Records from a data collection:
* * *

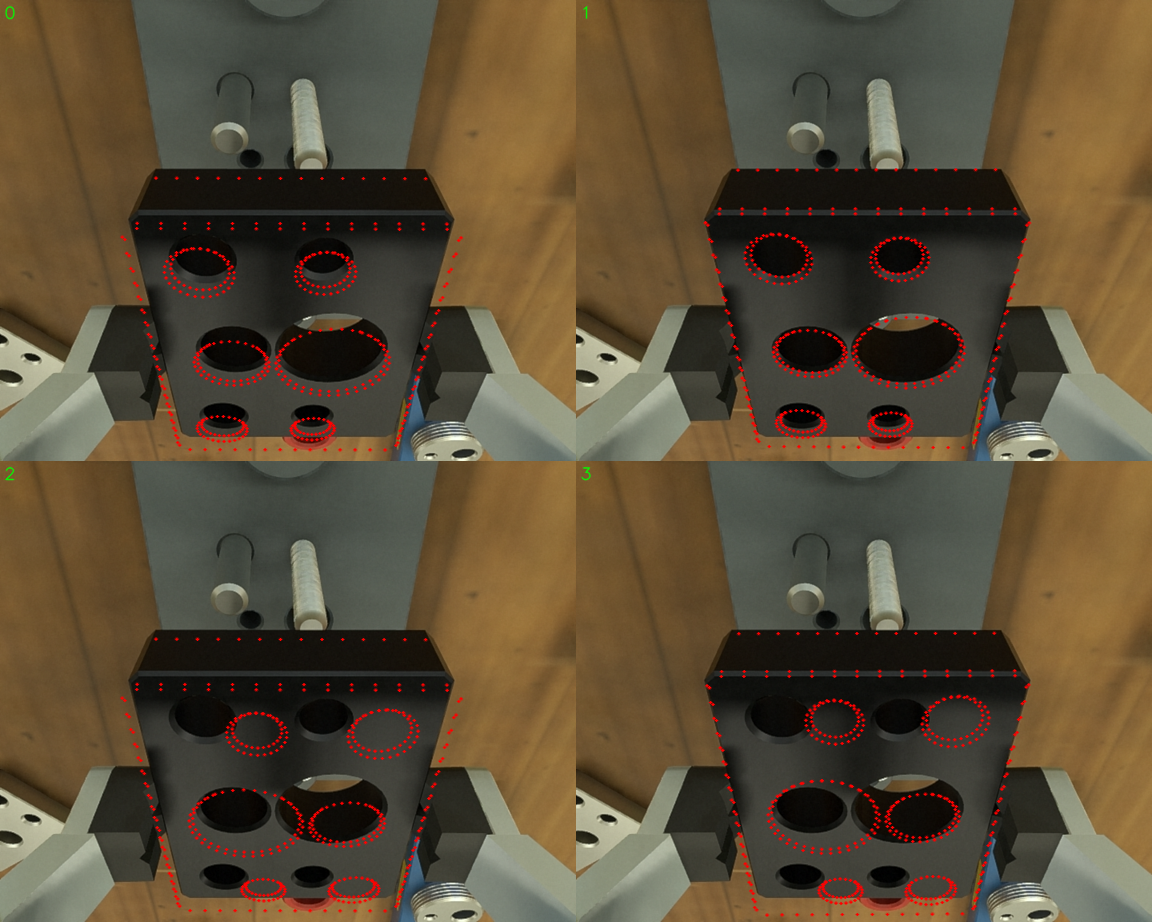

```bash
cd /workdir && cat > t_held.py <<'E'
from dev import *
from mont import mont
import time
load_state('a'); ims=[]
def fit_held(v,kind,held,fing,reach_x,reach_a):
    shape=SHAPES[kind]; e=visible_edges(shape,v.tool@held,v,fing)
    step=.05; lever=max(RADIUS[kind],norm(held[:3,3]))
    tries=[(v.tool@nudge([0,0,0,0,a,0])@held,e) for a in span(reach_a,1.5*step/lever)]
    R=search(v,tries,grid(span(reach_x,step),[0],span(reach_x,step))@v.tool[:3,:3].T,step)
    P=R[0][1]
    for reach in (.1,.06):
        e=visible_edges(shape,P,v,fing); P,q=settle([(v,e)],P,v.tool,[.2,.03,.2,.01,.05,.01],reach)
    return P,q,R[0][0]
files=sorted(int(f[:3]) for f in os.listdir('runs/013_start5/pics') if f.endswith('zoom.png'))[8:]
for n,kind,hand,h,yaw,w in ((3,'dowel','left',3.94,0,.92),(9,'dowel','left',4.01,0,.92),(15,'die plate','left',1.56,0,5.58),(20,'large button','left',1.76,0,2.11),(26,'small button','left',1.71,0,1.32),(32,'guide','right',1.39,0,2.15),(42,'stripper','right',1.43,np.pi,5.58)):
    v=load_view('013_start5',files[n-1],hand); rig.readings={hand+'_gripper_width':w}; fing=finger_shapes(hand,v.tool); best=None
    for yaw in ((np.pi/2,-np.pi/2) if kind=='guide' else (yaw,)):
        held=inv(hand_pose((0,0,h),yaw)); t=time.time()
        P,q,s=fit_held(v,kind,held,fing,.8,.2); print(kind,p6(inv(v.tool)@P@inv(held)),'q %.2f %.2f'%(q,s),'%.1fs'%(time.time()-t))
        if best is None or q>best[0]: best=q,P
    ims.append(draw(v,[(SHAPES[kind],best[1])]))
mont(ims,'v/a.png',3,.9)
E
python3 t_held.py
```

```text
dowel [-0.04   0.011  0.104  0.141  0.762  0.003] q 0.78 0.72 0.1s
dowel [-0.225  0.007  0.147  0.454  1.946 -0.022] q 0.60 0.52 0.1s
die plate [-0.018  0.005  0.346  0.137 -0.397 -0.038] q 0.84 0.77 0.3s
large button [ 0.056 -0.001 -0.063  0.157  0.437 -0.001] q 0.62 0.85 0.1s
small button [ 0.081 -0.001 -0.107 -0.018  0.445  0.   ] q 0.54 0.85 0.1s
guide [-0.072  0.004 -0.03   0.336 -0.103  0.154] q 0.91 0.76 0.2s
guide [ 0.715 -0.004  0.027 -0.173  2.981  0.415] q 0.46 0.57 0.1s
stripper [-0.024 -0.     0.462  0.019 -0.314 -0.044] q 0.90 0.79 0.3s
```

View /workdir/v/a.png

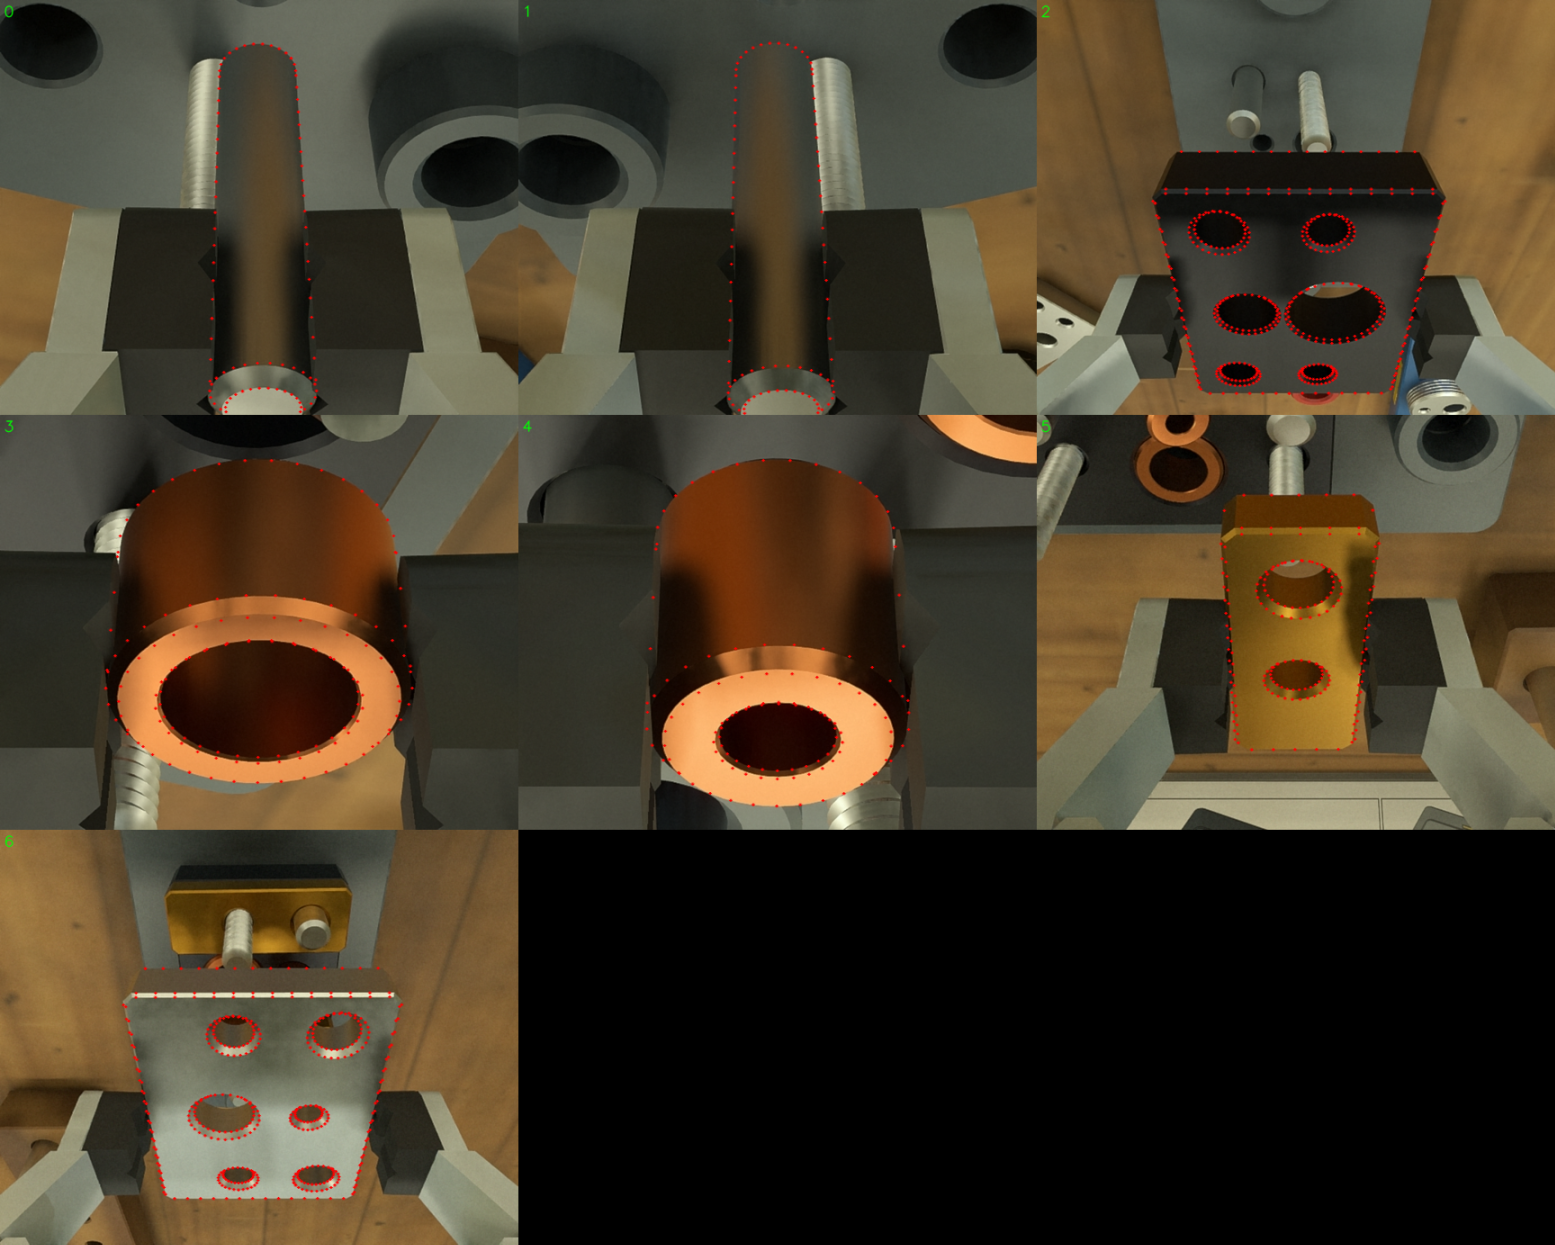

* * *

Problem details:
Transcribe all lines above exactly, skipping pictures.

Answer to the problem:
```bash
cd /workdir && cat > t_held.py <<'E'
from dev import *
from mont import mont
import time
load_state('a'); ims=[]
def fit_held(v,kind,held,fing,reach_x,reach_a):
    shape=SHAPES[kind]; e=visible_edges(shape,v.tool@held,v,fing)
    step=.05; lever=max(RADIUS[kind],norm(held[:3,3]))
    tries=[(v.tool@nudge([0,0,0,0,a,0])@held,e) for a in span(reach_a,1.5*step/lever)]
    R=search(v,tries,grid(span(reach_x,step),[0],span(reach_x,step))@v.tool[:3,:3].T,step)
    P=R[0][1]
    for reach in (.1,.06):
        e=visible_edges(shape,P,v,fing); P,q=settle([(v,e)],P,v.tool,[.2,.03,.2,.01,.05,.01],reach)
    return P,q,R[0][0]
files=sorted(int(f[:3]) for f in os.listdir('runs/013_start5/pics') if f.endswith('zoom.png'))[8:]
for n,kind,hand,h,yaw,w in ((3,'dowel','left',3.94,0,.92),(9,'dowel','left',4.01,0,.92),(15,'die plate','left',1.56,0,5.58),(20,'large button','left',1.76,0,2.11),(26,'small button','left',1.71,0,1.32),(32,'guide','right',1.39,0,2.15),(42,'stripper','right',1.43,np.pi,5.58)):
    v=load_view('013_start5',files[n-1],hand); rig.readings={hand+'_gripper_width':w}; fing=finger_shapes(hand,v.tool); best=None
    for yaw in ((np.pi/2,-np.pi/2) if kind=='guide' else (yaw,)):
        held=inv(hand_pose((0,0,h),yaw)); t=time.time()
        P,q,s=fit_held(v,kind,held,fing,.8,.2); print(kind,p6(inv(v.tool)@P@inv(held)),'q %.2f %.2f'%(q,s),'%.1fs'%(time.time()-t))
        if best is None or q>best[0]: best=q,P
    ims.append(draw(v,[(SHAPES[kind],best[1])]))
mont(ims,'v/a.png',3,.9)
E
python3 t_held.py
```

```text
dowel [-0.04   0.011  0.104  0.141  0.762  0.003] q 0.78 0.72 0.1s
dowel [-0.225  0.007  0.147  0.454  1.946 -0.022] q 0.60 0.52 0.1s
die plate [-0.018  0.005  0.346  0.137 -0.397 -0.038] q 0.84 0.77 0.3s
large button [ 0.056 -0.001 -0.063  0.157  0.437 -0.001] q 0.62 0.85 0.1s
small button [ 0.081 -0.001 -0.107 -0.018  0.445  0.   ] q 0.54 0.85 0.1s
guide [-0.072  0.004 -0.03   0.336 -0.103  0.154] q 0.91 0.76 0.2s
guide [ 0.715 -0.004  0.027 -0.173  2.981  0.415] q 0.46 0.57 0.1s
stripper [-0.024 -0.     0.462  0.019 -0.314 -0.044] q 0.90 0.79 0.3s
```

View /workdir/v/a.png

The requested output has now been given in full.